Majority of Children's Hospitals Not Set Up for Electronic Health Records

Nancy Fowler Larson

December 06, 2010

December 6, 2010 — Most pediatric hospitals lack even the minimum setup needed to keep good electronic health records (EHRs), citing cost as the chief deterrent, according to a study published in the December issue of the Archives of Pediatric & Adolescent Medicine.

EHRs are growing in importance as chronic conditions such as asthma, obesity, and behavioral disorders emerge as the primary reasons for children's hospitalizations. Easily obtainable knowledge about patients' prior treatment is advantageous in managing these conditions, but such data are in short supply.

"Information on EHR adoption specifically by children's hospitals is scarce," write Mari Nakamura, MD, MPH, from the Department of Medicine and the Information Services Department, Children's Hospital Boston, in Massachusetts, and colleagues. "These data are of interest, however, because children's hospitals treat more than 1 million, or about one-third, of pediatric inpatients annually and provide most of the care to children with complex conditions."

Using an EHR definition set by a federally sanctioned expert panel, the investigators sent surveys to 155 hospitals in 2008. Of the 108 that responded, 25.9% were freestanding institutions, 49.1% were "hospitals within a hospital," and the rest were associate facilities; 82.4% were nonprofit institutions, and 74.1% were major teaching hospitals.

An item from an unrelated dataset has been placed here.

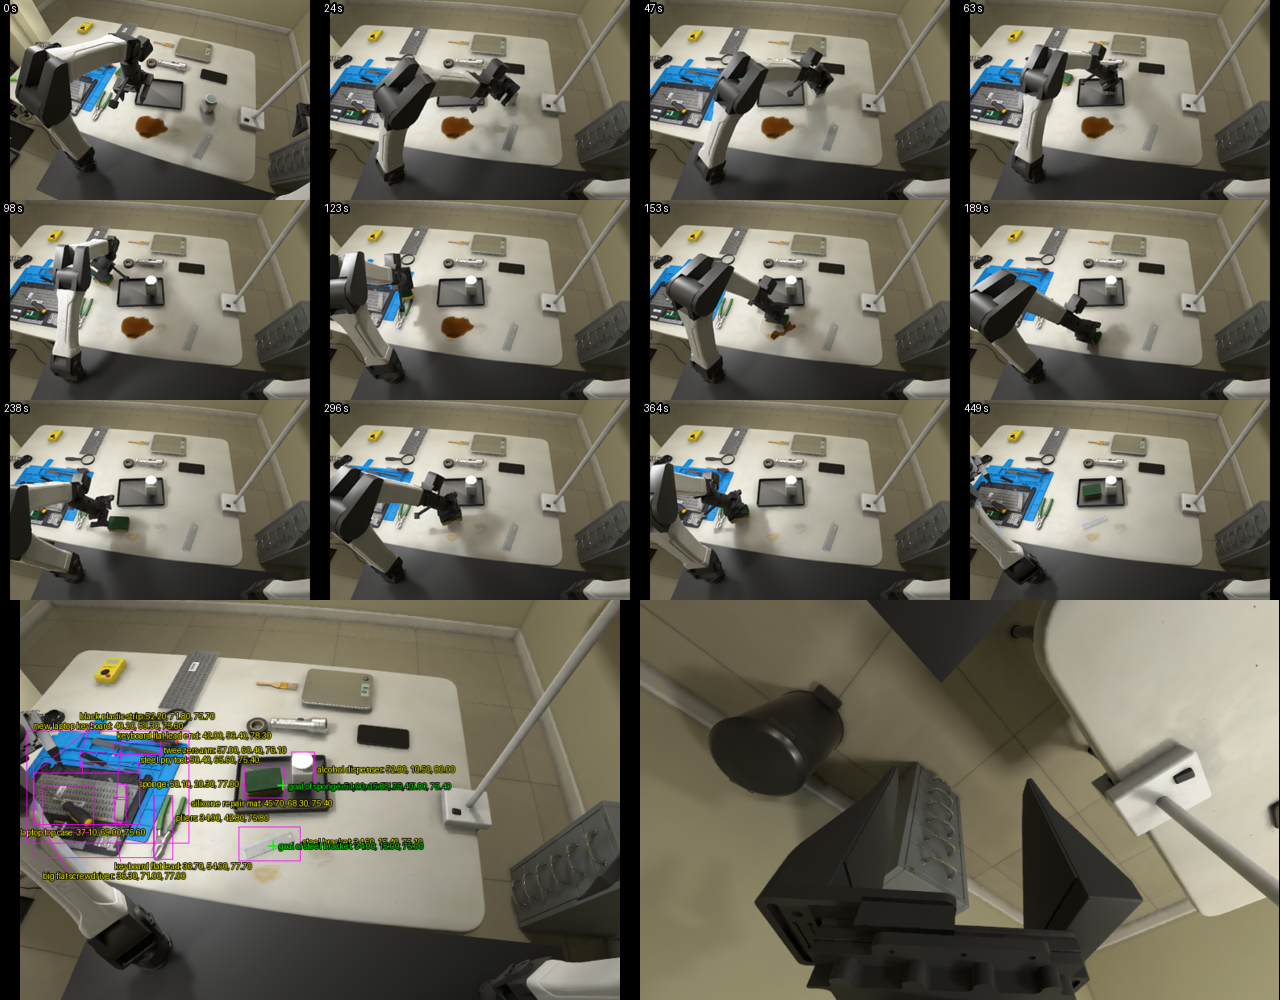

The researchers sought data in three areas: the rate of use and support for 32 specific functionalities such as computerized provider order entry, EHR implementation rates, and the facilities' degree of health information exchange sharing.

Less Than 3% Have Comprehensive EHR

Among other findings, the study revealed that less than 18% of hospitals had basic EHR systems, and even fewer had comprehensive operations, as follows:

  • 2.8% (95% confidence interval [CI], 0% - 6.0%) had EHR throughout the hospital;

  • 17.9 (95% CI, 10.4% - 25.3%) had a minimal setup in at least 1 unit;

  • 34.3% were using computerized provider order entry for at least medications in every unit; and

  • 14.7% shared health data electronically outside their own system.

In comparison, previous studies show that only 1.5% of adult hospitals have comprehensive EHR, and just 7.6% have minimal systems.

With regard to the children's hospitals in this study, financial reasons were most often cited for a lack of EHR.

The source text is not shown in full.